Some of the best contenders were Diesel’s tweeds and Emporio Armani’s versions in navy. (Mr. Armani also made a nipped-waist black jacket with matador-style embroidery along the bodice. Because if you want to dress like you can spot red flags a mile away, you might as well look like the dude who waves them.) David Koma’s first outing for Blumarine brought a cap-sleeve black blazer with tiny flowers and a curved Bridgerton bodice, and Marni made theirs in a shade of yellow that we might call “radioactive butter.”
Perhaps the apex of effort-full jackets came at the Loro Piana presentation, where the Italian brand showed a giant aquarium tank full of silk getting mixed with wool. As the fibers blew through the air, you had to marvel at how O.G. designer Franco Loro Piana wanted—or basically needed?—the most immaculate material you could pull on your body, then became a mad scientist in pursuit of its perfection.
Piana’s blazers aren’t the easy, swing ‘em on types that hang like thin sweatshirts when you pull them over a t-shirt and jeans while pretending you have better things to do than inspire people.

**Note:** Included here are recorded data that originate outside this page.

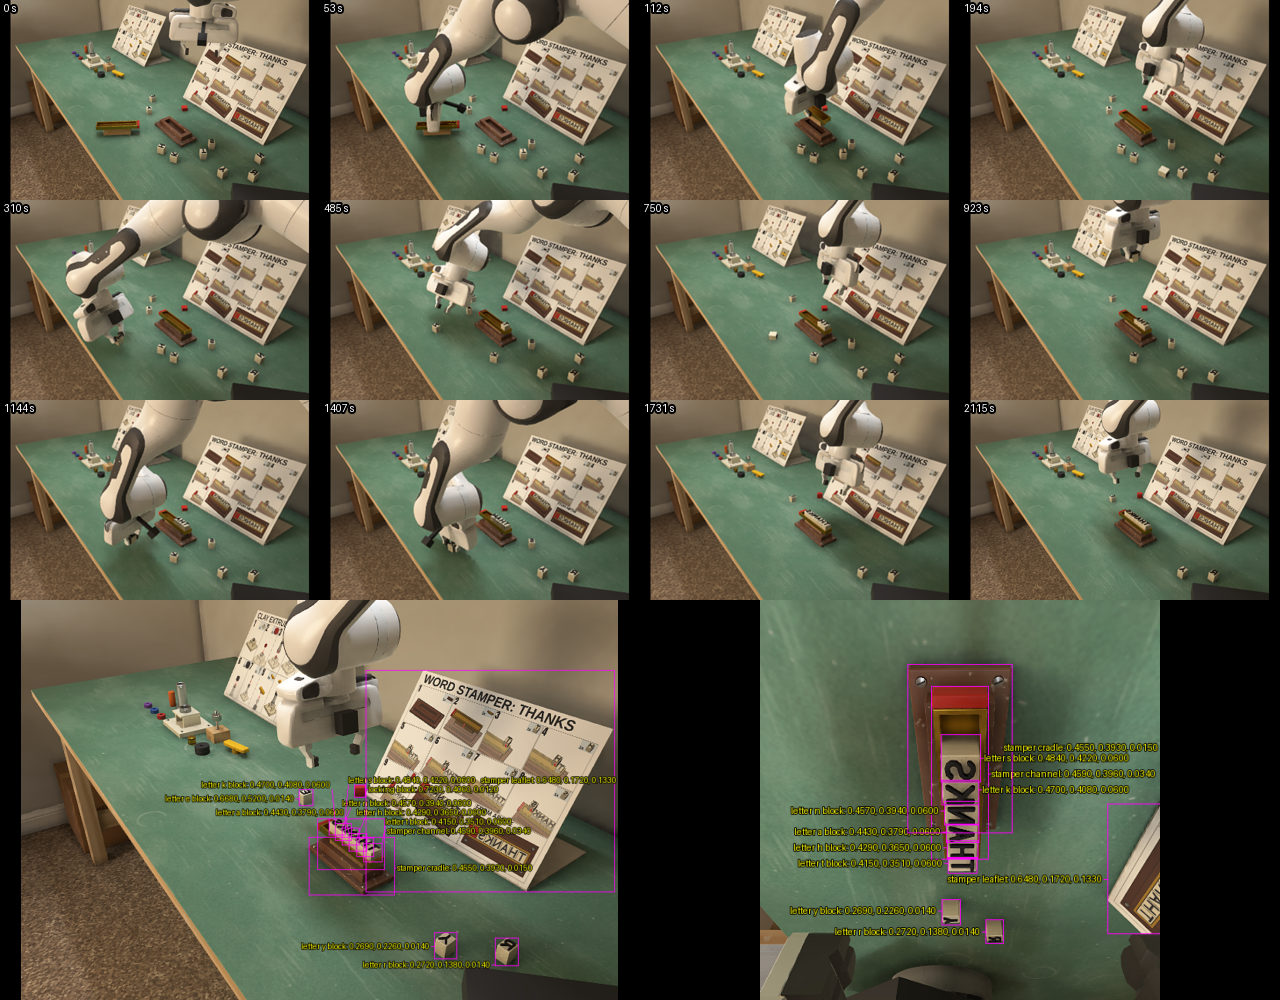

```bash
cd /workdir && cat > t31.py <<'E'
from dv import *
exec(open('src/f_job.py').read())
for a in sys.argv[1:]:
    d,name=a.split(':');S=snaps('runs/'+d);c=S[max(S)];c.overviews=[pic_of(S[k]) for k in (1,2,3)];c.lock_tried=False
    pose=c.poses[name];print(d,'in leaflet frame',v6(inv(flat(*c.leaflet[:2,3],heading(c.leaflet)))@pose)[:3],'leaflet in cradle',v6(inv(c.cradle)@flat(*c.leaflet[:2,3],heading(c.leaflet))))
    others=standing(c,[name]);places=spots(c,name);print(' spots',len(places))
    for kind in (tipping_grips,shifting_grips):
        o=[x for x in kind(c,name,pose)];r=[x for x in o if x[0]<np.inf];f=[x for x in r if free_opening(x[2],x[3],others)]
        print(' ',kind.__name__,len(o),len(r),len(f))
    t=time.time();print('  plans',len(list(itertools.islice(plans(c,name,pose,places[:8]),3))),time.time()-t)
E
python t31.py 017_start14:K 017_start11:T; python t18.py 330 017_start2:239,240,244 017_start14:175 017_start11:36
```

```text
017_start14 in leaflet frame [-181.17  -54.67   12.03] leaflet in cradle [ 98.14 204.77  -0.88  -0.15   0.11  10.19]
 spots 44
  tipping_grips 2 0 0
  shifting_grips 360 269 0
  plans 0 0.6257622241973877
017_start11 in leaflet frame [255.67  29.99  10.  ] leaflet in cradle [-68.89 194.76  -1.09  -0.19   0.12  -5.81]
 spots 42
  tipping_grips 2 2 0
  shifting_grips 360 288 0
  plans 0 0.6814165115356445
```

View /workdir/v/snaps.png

None of Milan’s best coats are. Instead, these toppers build your body a little taller. That’s because they don’t just want you to try—they command it.
The Committed Celebrities
On this week’s Marni runway, Tracee Ellis Ross wore a satin dress embroidered with a Lichtenstein “Bang!” graphic across the torso. (Her presence and the dress itself made a lot of noise.) The notoriously private Sharon Stone stepped into the spotlight for Antonio Marras, with slicked-back hair and sunglasses reminding everyone that she doesn’t need $10,000 a day; she only gets out of bed for designers that she believes in. Carla Bruni held a giant needle aloft—in heels!—for 45 minutes as guests like Keira Knightley filed into the Tod’s show. The needle was a symbol of the label’s deep expertise; the arm strength Bruni needed to hold it up was a symbol of her Pilates training. And at Versace, K-pop cutie Hynjinn showed off the label’s logo dyed directly onto his buzz cut. Why wear your heart on your sleeve when you can do it on top of your head?